Professor Lipstadt is right: we are undergoing a period of tremendous national stress. More Americans feel partisan strife is tearing our nation apart than at any point since the Civil War. According to the same New York Times article,

What has changed, said several experts in interviews, is that conspiracy theories and “dog whistles” that resonate with anti-Semites and white supremacists are being circulated by establishment sources, including the president and members of Congress. Bizarre claims about Jews have moved from the margins to the establishment.

Conspiracy theories about George Soros, a wealthy Democratic Party donor and Hungarian Jewish émigré, are an example of such anti-Semitism. Soros was among those who had pipe bombs sent to him.

But that’s not the only thing causing an uptick in anti-Semitism. Social media is a major problem––and more specifically, bots on social media. According to a study by the Anti-Defamation League, nearly 30% of anti-Semitic attacks on social media come from bots. From the NPR article

The study reports that while human users still account for the majority of derogatory Twitter traffic in the lead-up to the midterm elections, “political bots—which explicitly focus on political communication online—are playing a significant role in artificially amplifying derogatory content over Twitter about Jewish people.”

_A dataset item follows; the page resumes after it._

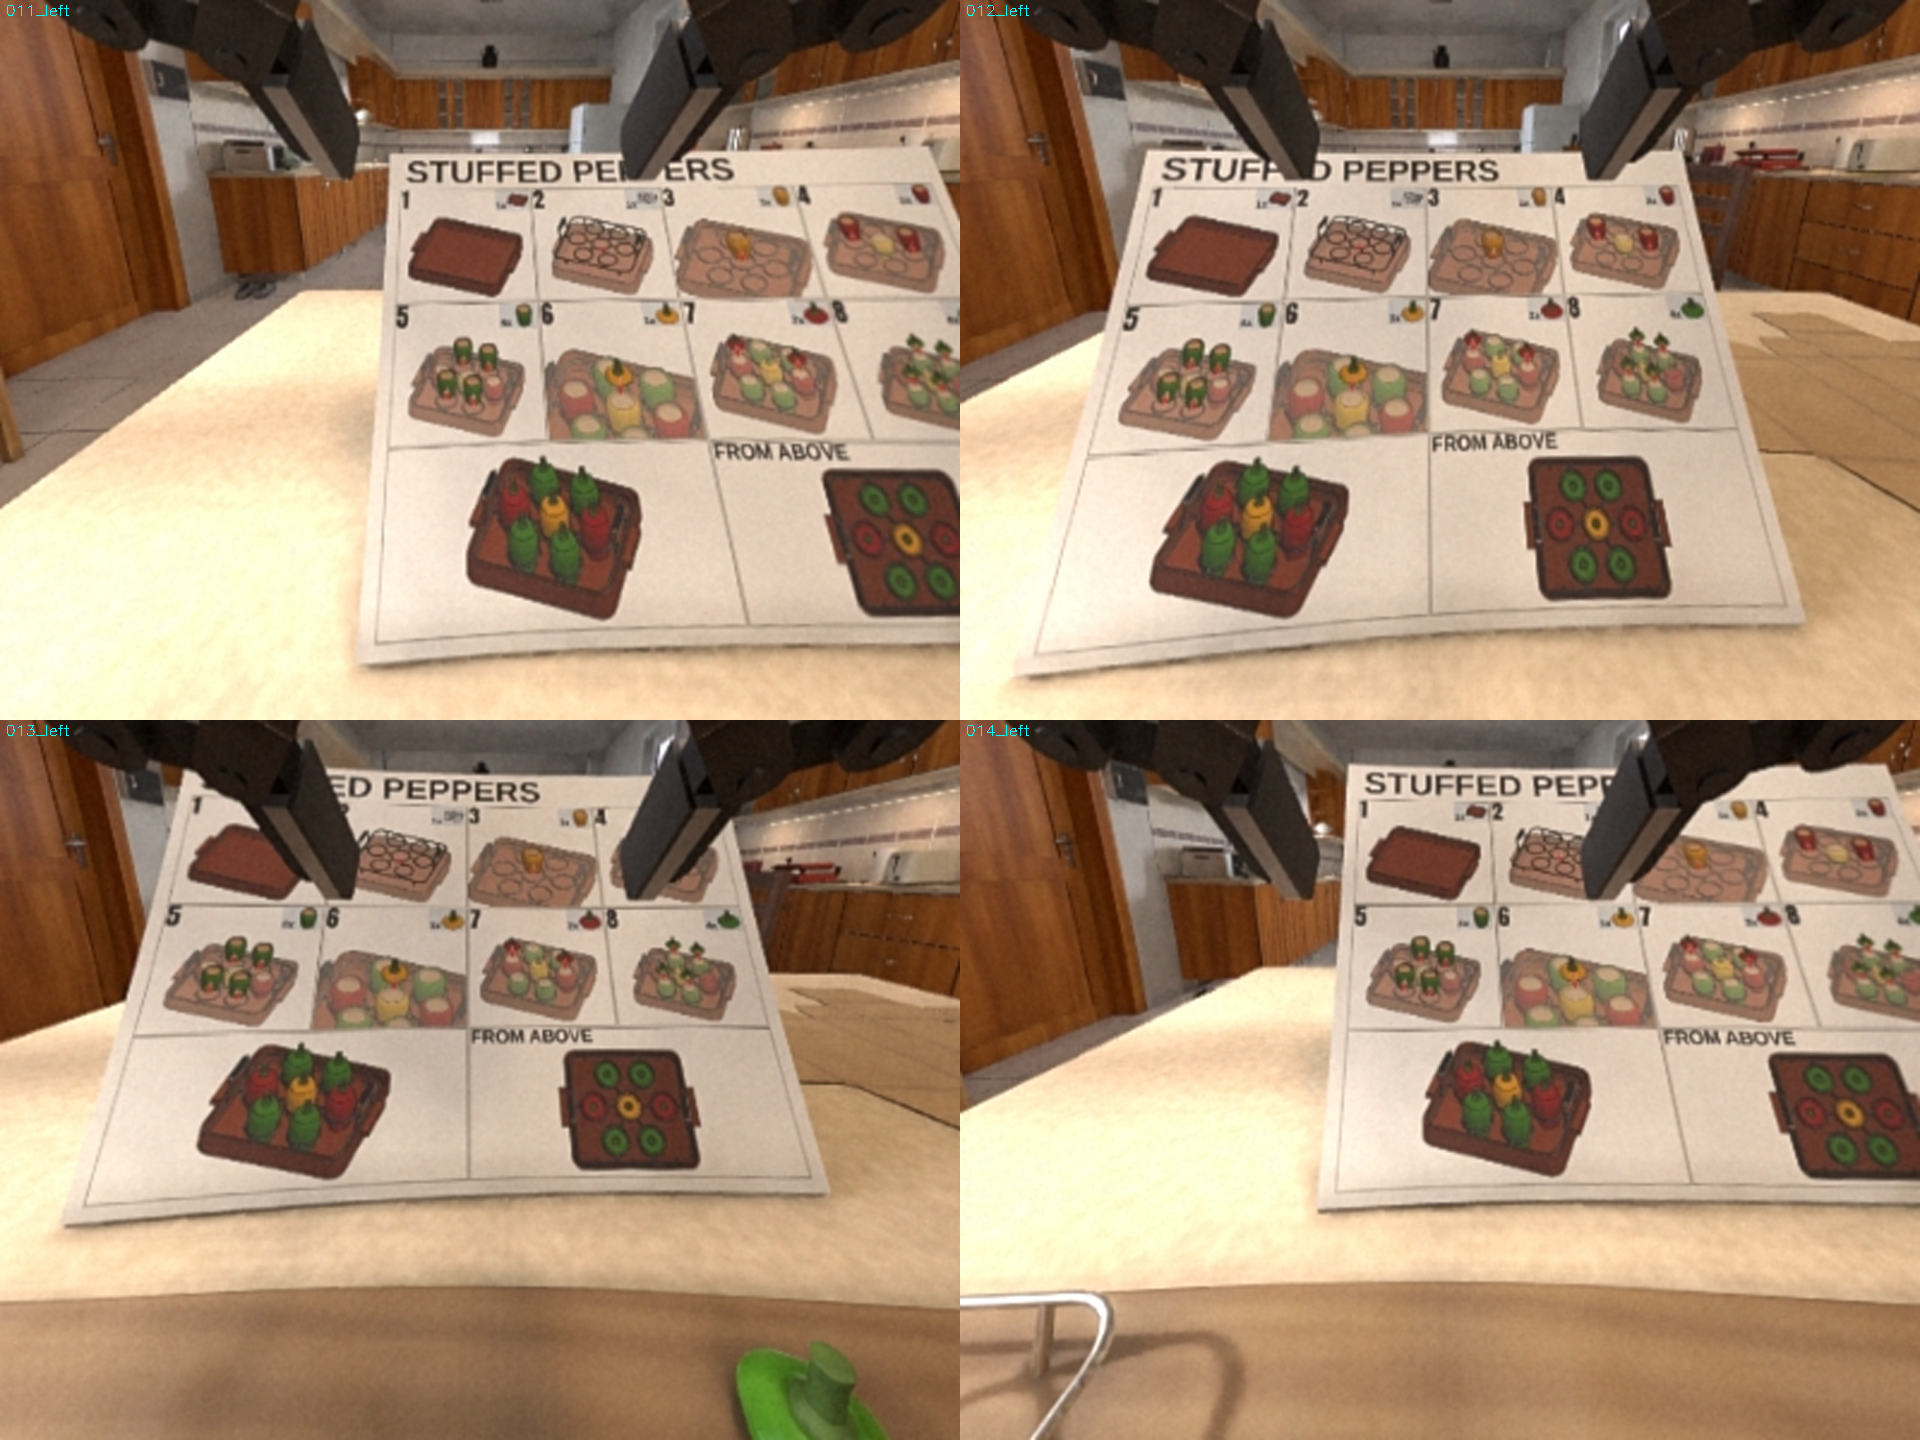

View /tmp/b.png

Here’s the scary part: we have no idea, yet, who is running these bots. Are they the aforementioned conspiracy theorists? Or are they white supremacists? Possibly. Another possibility that we should be very concerned about is that foreign actors are, once again, attempting to disrupt the American way of life through ideological manipulation. This happened before, just look at the 2016 election.

The onus to change cannot be on the users of social media or the victims of harassment. Individual users cannot, no matter how hard they try, police these bad actors through social media sites’ report functions. Social media companies need to far more responsibility for policing the kind of people that use their sites and the ways in which they use them. They need to take more steps to make sure that humans––and not bots––are using their sites and sharing or spreading content. Social media companies have opened a pandora’s box for their own profit, and American democracy is suffering the consequences.